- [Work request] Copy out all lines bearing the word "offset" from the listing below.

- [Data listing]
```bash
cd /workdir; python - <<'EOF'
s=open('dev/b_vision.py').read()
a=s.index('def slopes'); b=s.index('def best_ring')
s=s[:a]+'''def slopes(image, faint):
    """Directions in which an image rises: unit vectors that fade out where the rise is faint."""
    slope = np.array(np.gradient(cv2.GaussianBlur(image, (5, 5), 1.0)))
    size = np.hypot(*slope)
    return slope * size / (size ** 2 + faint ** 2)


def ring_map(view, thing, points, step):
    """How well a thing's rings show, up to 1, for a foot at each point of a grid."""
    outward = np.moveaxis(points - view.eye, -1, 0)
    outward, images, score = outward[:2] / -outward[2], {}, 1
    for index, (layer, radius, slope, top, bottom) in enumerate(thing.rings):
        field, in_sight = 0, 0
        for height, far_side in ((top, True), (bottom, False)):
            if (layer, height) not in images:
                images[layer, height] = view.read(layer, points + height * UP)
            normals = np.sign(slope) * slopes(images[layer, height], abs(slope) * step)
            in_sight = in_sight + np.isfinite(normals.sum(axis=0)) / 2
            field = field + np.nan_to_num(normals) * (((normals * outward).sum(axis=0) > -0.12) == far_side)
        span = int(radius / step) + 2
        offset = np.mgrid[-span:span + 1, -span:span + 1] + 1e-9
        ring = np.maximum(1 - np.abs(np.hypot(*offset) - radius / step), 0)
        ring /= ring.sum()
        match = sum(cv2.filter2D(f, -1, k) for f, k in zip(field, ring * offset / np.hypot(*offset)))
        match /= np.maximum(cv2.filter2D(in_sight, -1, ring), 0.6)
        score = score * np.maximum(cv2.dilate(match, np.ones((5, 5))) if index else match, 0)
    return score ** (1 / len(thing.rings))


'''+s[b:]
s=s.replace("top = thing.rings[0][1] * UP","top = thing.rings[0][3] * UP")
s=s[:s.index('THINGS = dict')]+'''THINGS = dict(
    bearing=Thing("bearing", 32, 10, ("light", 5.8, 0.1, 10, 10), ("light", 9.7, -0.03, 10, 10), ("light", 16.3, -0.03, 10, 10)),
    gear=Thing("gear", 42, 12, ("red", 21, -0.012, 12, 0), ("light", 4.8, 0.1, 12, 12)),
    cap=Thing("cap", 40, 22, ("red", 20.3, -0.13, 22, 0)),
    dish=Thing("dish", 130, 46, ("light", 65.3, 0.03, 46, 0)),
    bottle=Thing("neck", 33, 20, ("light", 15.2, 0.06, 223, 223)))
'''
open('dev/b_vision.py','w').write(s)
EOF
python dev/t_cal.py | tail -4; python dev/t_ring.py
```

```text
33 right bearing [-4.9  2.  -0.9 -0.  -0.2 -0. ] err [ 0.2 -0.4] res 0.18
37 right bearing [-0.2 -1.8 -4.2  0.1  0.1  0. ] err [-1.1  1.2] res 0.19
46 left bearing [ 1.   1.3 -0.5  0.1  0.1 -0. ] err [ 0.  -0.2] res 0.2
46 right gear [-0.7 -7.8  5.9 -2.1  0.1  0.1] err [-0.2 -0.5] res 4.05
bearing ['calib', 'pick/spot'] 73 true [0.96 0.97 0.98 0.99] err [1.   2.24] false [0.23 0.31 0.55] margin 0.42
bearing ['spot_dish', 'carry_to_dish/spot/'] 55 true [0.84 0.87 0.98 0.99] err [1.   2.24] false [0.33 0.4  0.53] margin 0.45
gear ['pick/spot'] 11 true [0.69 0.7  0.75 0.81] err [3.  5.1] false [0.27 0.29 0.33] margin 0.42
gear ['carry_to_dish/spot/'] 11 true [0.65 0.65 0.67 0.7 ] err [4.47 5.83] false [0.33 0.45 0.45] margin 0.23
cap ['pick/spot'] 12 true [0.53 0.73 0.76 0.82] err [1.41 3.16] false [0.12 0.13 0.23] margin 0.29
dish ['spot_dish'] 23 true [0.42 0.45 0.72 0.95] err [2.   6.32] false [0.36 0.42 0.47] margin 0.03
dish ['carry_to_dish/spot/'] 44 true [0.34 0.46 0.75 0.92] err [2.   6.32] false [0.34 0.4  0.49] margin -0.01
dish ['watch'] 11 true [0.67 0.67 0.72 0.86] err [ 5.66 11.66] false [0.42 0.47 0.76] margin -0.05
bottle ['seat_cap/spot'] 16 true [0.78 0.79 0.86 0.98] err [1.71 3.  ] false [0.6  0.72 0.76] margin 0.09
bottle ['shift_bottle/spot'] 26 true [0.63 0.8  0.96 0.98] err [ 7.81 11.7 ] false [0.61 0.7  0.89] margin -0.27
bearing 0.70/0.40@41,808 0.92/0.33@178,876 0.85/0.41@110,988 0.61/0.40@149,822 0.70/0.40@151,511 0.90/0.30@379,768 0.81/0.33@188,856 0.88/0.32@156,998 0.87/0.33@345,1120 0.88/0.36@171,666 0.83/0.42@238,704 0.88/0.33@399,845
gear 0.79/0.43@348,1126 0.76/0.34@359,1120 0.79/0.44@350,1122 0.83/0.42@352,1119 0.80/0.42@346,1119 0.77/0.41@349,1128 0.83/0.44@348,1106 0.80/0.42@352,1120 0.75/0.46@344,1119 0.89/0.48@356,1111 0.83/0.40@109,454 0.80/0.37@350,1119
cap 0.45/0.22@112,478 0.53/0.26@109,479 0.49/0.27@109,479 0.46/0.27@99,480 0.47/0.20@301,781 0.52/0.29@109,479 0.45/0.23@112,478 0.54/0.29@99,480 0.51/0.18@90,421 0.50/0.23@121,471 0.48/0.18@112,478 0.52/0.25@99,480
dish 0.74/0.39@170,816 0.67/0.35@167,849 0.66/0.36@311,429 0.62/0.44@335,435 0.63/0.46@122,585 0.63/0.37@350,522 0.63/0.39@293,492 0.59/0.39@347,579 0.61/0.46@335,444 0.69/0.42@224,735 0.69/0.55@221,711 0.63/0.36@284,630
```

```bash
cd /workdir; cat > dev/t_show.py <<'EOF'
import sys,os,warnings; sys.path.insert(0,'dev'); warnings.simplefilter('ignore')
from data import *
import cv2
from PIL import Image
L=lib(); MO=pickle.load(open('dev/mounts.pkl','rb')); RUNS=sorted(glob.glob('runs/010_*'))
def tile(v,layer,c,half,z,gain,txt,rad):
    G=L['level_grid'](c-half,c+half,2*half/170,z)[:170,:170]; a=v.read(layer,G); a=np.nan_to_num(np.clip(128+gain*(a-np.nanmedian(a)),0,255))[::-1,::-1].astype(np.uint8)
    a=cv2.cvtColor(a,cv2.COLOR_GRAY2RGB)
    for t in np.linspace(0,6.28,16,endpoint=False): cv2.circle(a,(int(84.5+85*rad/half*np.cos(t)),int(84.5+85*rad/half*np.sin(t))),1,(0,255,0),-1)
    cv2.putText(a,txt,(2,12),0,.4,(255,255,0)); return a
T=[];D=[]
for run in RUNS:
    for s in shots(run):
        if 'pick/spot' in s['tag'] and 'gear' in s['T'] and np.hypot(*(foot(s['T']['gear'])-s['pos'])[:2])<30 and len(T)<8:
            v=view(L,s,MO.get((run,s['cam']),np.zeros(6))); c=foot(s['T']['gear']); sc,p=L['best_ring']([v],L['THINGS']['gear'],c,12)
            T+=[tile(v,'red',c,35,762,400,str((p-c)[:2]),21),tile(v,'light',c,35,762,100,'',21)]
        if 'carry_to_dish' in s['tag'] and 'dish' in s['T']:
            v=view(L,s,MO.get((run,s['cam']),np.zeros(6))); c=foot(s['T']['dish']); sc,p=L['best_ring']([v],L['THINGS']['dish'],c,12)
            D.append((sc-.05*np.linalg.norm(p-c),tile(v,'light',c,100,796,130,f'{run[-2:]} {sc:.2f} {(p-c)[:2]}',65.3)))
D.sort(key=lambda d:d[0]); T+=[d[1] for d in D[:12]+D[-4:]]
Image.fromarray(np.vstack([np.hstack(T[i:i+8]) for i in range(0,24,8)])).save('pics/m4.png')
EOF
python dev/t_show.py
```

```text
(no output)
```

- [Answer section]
        offset = np.mgrid[-span:span + 1, -span:span + 1] + 1e-9
        ring = np.maximum(1 - np.abs(np.hypot(*offset) - radius / step), 0)
        match = sum(cv2.filter2D(f, -1, k) for f, k in zip(field, ring * offset / np.hypot(*offset)))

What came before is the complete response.